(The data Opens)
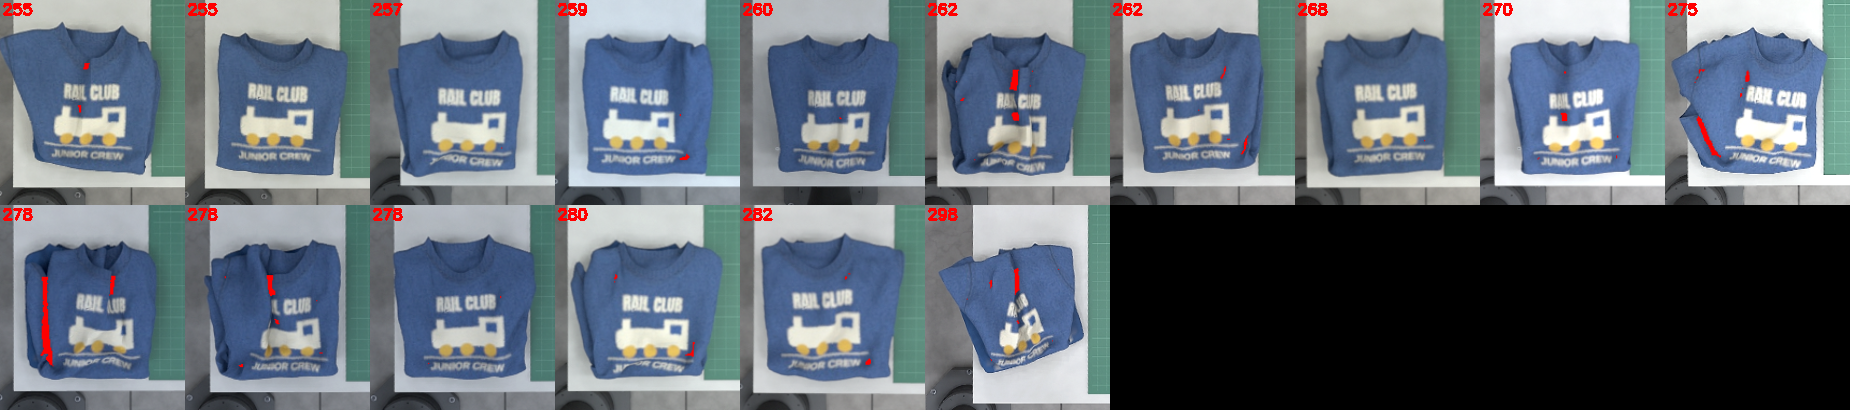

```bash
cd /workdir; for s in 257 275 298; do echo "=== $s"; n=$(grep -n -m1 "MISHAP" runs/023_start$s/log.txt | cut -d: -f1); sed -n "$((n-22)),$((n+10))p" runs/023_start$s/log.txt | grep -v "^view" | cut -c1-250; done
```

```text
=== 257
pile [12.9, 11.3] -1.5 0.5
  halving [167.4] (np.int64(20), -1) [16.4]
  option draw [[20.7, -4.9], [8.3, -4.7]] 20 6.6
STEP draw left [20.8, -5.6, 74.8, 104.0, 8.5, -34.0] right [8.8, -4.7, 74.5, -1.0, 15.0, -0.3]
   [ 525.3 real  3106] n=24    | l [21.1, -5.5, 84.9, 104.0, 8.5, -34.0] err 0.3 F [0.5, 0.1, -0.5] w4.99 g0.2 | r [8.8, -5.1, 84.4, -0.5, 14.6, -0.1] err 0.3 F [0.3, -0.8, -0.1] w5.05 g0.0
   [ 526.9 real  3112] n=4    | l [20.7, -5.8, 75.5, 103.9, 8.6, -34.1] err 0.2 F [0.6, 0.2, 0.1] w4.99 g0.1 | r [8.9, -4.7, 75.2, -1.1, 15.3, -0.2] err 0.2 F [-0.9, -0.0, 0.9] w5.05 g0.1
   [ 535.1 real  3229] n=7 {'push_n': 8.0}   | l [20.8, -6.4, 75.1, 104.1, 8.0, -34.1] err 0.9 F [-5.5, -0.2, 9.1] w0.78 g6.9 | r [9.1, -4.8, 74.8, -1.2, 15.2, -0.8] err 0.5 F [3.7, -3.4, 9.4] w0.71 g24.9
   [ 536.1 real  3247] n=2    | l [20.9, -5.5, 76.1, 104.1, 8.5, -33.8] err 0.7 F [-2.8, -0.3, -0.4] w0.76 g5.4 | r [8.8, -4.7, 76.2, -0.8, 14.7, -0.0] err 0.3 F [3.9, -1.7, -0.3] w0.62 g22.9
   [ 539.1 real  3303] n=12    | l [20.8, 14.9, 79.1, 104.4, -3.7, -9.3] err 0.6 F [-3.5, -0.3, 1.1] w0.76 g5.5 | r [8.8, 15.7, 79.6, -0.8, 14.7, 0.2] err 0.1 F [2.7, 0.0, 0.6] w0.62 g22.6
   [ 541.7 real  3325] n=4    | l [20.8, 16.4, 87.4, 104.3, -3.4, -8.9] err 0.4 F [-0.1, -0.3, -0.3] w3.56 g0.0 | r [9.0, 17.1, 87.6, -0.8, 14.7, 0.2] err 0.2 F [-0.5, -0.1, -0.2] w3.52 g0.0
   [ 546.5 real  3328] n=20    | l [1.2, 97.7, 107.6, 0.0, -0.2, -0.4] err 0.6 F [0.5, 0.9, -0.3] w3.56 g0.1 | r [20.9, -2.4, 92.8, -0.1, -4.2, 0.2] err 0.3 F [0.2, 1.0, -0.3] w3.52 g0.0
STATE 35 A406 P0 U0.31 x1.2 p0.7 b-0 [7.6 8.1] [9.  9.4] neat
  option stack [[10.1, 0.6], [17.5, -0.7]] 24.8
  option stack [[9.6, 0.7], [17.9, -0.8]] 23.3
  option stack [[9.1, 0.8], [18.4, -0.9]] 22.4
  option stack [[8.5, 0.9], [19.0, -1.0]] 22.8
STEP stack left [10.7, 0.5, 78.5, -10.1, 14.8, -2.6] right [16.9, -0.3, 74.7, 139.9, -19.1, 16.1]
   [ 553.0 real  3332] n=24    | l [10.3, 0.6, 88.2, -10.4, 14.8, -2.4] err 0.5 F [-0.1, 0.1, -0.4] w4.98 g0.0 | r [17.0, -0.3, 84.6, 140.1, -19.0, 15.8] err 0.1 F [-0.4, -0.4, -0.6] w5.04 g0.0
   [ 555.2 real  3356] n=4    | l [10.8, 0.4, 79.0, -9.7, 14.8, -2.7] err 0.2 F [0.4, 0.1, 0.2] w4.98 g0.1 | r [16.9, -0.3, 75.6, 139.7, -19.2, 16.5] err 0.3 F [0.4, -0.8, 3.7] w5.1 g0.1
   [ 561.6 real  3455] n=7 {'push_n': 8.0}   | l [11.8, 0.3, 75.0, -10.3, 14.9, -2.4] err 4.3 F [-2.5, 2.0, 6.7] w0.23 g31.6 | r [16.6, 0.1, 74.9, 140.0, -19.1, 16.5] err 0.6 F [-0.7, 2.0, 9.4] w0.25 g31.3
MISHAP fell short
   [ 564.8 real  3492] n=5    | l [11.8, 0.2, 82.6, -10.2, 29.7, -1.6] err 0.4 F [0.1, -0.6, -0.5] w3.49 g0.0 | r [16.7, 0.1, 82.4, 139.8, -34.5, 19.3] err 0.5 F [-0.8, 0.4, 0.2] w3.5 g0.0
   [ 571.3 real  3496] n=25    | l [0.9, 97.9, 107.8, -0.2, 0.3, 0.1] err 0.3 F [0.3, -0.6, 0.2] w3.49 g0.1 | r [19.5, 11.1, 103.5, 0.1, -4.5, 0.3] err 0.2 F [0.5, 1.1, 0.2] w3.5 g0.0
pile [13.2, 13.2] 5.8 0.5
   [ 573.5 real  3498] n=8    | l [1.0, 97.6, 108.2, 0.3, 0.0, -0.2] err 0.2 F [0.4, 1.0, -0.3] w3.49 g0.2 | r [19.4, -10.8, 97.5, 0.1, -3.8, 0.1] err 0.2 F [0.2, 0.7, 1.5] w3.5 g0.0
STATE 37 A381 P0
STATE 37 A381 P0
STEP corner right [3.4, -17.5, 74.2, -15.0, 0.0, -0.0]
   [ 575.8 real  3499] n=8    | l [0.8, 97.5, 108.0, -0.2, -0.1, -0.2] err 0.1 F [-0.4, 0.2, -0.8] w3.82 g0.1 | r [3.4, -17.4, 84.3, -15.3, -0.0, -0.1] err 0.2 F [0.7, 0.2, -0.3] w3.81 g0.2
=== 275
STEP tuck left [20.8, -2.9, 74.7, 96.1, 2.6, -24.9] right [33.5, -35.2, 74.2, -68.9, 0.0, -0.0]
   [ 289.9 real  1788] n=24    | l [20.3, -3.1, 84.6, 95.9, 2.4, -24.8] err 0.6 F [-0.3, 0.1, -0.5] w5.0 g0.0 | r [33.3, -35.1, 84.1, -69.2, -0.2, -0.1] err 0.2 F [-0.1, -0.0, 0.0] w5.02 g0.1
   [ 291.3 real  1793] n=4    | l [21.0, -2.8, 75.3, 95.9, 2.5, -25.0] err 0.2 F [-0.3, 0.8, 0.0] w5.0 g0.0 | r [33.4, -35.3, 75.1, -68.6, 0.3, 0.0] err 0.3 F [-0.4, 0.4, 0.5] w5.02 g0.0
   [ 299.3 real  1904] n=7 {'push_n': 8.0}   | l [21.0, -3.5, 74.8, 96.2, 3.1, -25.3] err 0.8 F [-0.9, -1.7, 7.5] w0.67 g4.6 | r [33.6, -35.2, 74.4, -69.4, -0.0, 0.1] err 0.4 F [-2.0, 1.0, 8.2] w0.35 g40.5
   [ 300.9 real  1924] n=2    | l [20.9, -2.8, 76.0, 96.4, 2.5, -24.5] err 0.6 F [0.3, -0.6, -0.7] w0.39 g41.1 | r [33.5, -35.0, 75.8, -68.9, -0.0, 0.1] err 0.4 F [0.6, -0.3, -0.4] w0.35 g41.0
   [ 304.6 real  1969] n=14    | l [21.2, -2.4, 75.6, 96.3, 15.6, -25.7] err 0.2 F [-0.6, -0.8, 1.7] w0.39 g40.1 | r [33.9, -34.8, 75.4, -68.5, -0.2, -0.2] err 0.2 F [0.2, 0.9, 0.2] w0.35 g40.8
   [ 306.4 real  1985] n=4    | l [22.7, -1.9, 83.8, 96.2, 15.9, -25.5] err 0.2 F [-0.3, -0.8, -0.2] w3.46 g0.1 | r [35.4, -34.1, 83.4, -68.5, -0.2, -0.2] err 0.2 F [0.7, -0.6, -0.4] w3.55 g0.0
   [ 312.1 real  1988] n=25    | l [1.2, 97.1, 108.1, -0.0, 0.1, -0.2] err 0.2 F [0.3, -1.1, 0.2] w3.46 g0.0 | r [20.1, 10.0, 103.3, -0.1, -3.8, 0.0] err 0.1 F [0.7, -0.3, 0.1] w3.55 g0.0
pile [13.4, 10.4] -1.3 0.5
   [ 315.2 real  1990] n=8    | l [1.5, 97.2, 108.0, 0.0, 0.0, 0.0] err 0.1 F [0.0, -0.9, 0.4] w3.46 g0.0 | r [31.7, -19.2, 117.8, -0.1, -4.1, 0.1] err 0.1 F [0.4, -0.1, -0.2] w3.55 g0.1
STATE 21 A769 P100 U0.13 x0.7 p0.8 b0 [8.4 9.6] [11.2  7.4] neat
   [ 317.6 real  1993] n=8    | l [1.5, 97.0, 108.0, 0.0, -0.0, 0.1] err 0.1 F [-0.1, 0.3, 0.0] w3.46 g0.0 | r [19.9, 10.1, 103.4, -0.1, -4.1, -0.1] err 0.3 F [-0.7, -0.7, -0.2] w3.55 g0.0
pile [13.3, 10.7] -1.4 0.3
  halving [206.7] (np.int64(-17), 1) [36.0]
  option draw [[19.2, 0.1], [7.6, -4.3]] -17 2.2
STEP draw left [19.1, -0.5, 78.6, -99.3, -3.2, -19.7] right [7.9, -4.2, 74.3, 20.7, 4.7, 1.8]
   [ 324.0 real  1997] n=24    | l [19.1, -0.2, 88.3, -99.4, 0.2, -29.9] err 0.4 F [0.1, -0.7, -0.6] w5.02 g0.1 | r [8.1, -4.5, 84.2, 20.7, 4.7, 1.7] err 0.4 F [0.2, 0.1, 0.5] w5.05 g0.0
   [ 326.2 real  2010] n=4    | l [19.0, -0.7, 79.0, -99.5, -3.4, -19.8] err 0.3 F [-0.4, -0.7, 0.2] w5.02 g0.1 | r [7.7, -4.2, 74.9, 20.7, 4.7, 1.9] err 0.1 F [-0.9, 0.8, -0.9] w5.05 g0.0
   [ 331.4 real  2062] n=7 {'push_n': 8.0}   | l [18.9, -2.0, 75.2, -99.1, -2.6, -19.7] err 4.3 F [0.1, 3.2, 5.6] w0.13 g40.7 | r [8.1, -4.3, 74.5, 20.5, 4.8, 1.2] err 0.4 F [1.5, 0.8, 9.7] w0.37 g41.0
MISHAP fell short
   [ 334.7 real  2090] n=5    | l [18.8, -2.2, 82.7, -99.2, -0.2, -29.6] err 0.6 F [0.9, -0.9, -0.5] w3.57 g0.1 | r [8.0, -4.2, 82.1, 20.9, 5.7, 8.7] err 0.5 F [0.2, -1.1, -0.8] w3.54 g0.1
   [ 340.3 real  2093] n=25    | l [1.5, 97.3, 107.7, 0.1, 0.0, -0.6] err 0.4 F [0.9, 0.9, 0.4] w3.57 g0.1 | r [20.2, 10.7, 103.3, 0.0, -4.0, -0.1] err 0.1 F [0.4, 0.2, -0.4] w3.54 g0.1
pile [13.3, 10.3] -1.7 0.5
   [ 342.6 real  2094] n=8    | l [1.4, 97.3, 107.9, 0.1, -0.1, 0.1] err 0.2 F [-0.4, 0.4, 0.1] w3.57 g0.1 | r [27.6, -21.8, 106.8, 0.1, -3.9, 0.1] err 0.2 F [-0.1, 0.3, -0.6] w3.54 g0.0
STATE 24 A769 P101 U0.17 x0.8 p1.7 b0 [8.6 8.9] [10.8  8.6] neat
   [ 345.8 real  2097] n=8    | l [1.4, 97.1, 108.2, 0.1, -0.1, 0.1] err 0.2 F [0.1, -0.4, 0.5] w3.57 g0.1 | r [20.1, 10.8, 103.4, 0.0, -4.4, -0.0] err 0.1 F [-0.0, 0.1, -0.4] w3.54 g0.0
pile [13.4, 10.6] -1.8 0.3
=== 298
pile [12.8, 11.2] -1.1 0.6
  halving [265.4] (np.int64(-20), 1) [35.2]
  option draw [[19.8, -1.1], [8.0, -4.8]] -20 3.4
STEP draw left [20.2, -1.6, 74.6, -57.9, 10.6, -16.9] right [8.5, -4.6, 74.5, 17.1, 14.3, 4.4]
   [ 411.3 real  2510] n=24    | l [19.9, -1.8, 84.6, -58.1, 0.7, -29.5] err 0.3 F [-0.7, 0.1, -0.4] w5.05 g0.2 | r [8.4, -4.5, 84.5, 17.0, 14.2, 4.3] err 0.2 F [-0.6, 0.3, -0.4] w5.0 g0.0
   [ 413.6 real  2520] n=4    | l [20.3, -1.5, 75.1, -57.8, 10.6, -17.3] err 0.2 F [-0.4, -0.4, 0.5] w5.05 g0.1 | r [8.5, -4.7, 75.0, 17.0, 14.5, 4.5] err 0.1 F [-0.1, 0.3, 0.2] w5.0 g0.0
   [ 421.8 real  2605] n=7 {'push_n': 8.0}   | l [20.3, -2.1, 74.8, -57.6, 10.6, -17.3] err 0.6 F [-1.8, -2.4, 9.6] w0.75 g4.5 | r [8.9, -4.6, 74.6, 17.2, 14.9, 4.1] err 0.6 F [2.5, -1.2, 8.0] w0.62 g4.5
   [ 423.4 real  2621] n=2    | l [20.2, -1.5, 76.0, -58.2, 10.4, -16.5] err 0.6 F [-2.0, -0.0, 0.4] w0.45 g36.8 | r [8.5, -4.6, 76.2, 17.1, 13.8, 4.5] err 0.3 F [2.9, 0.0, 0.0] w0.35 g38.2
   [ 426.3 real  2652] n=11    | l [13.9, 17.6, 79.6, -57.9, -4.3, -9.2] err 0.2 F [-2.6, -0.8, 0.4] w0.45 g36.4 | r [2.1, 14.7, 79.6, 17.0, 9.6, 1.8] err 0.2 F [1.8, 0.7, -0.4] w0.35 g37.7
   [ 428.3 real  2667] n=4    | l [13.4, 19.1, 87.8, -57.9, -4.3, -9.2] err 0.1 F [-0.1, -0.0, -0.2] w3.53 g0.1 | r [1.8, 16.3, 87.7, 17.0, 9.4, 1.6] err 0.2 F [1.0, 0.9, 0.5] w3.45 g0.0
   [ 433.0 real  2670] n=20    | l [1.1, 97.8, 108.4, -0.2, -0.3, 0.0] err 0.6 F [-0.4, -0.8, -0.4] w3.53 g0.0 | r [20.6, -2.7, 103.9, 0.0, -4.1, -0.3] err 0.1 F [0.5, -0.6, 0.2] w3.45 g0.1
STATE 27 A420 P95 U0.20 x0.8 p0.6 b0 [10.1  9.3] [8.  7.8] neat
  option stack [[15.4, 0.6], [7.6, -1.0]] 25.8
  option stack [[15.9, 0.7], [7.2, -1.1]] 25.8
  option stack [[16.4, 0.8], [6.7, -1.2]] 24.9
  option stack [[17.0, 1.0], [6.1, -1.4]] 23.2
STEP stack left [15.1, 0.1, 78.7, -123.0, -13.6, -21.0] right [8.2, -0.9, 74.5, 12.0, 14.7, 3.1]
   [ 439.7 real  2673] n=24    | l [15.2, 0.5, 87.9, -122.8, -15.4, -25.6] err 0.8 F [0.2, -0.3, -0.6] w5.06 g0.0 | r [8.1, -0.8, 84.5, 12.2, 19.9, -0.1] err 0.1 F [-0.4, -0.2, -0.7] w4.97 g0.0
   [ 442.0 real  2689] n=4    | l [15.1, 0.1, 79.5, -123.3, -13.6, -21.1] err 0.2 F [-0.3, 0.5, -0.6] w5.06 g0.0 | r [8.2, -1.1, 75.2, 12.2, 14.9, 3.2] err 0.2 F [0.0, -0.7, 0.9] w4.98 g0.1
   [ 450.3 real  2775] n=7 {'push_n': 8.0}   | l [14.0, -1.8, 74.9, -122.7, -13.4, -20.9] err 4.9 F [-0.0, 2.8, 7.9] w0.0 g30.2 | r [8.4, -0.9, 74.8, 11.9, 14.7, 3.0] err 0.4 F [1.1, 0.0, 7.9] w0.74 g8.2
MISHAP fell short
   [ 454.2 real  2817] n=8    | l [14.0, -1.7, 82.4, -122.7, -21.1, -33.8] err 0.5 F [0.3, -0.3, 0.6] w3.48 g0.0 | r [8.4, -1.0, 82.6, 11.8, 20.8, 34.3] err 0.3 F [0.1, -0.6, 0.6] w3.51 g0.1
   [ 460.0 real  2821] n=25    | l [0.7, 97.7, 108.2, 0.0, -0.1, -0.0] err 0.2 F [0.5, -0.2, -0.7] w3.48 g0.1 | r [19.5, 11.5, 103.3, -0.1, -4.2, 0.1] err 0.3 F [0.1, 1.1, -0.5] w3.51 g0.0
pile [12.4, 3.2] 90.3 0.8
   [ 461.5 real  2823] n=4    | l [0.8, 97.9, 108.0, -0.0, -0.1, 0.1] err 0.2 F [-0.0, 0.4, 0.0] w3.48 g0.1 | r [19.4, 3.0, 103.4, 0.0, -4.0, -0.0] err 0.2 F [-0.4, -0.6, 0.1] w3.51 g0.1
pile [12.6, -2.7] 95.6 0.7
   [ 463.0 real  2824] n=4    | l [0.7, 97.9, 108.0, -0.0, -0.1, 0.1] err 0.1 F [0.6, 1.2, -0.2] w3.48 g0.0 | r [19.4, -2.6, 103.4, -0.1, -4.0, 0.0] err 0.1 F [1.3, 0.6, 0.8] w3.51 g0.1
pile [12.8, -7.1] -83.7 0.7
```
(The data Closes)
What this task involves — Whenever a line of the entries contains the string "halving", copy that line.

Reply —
  halving [167.4] (np.int64(20), -1) [16.4]
  halving [206.7] (np.int64(-17), 1) [36.0]
  halving [265.4] (np.int64(-20), 1) [35.2]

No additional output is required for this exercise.